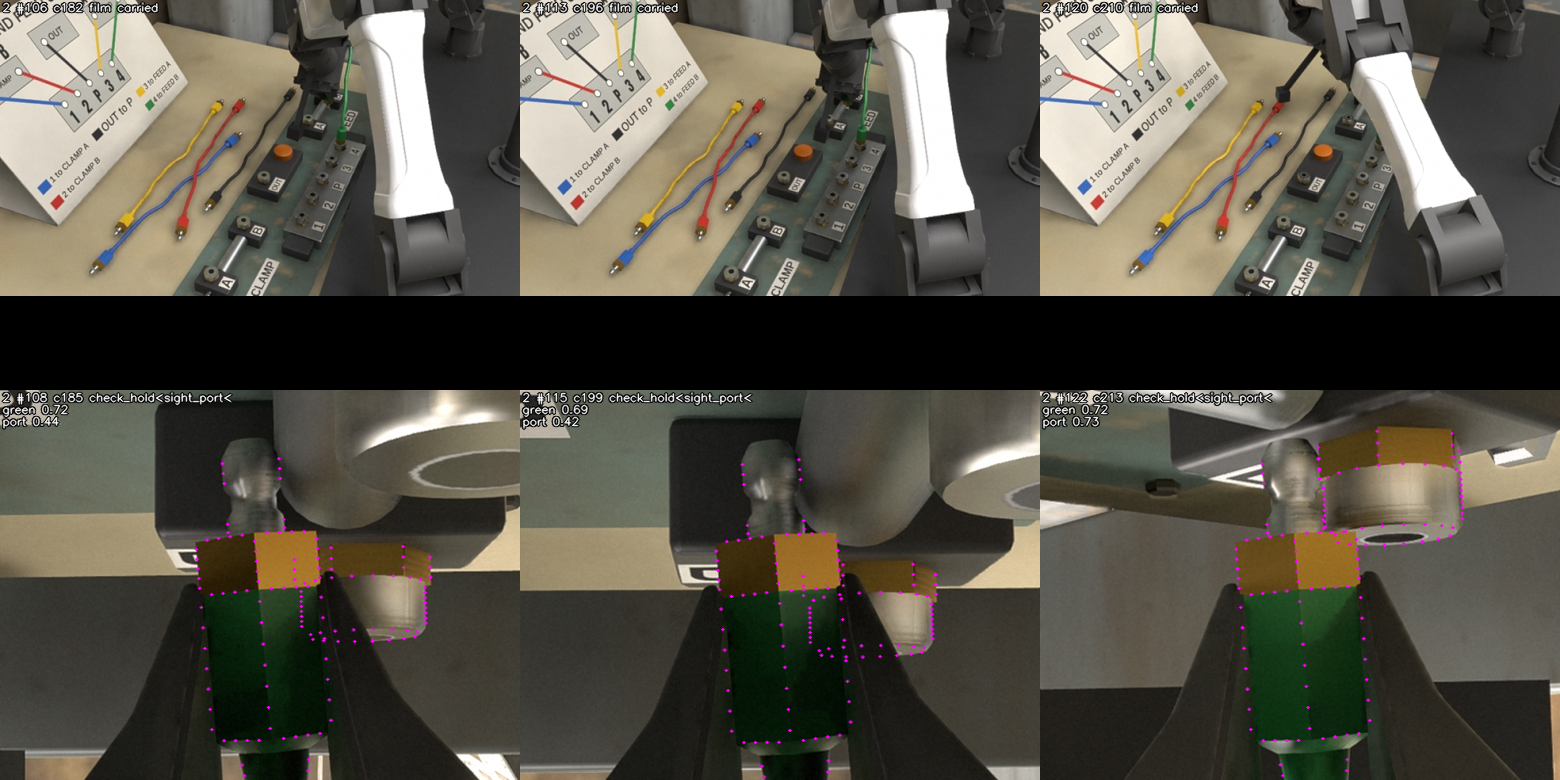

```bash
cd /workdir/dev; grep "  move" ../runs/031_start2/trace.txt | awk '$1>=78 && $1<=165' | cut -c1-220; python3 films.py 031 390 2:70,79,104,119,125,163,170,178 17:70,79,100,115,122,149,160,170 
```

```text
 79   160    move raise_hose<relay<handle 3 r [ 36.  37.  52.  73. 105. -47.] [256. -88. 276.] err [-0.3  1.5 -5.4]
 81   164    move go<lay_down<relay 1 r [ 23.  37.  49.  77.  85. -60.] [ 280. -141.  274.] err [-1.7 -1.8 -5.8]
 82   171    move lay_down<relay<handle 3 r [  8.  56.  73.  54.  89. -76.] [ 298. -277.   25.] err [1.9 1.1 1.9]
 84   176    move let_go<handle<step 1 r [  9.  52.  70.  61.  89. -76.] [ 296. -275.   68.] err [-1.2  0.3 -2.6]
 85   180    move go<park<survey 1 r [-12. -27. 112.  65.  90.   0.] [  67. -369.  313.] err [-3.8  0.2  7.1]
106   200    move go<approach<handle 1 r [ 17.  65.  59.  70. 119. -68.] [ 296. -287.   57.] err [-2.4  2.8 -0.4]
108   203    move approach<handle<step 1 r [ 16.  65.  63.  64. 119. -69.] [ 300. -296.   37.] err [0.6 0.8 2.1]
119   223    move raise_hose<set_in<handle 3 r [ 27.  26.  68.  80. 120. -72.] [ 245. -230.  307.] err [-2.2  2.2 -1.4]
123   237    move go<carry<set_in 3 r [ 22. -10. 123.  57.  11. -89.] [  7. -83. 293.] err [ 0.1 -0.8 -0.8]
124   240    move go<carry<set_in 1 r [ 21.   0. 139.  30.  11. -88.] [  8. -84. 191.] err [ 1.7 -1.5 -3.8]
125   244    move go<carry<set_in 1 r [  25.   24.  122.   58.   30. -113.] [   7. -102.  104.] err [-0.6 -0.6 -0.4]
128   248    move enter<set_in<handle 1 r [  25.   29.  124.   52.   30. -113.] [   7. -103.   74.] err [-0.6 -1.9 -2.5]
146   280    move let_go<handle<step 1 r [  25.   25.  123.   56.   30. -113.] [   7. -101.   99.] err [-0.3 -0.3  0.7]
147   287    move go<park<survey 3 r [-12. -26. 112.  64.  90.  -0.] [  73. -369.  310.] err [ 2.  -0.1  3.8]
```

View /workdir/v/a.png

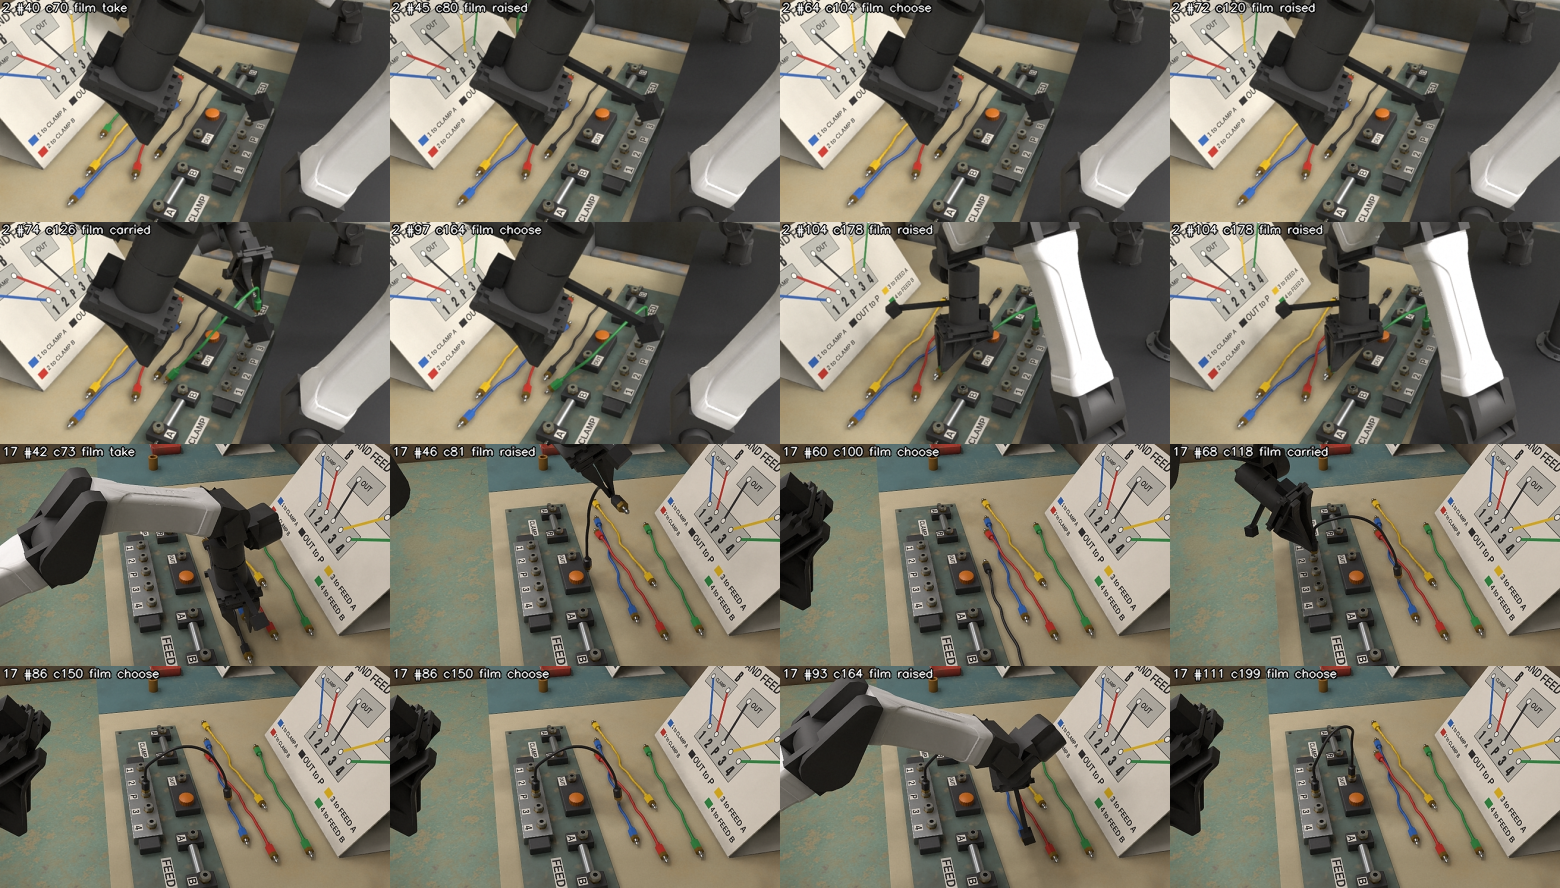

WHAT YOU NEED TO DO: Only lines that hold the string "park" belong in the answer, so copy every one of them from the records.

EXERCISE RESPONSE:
 85   180    move go<park<survey 1 r [-12. -27. 112.  65.  90.   0.] [  67. -369.  313.] err [-3.8  0.2  7.1]
147   287    move go<park<survey 3 r [-12. -26. 112.  64.  90.  -0.] [  73. -369.  310.] err [ 2.  -0.1  3.8]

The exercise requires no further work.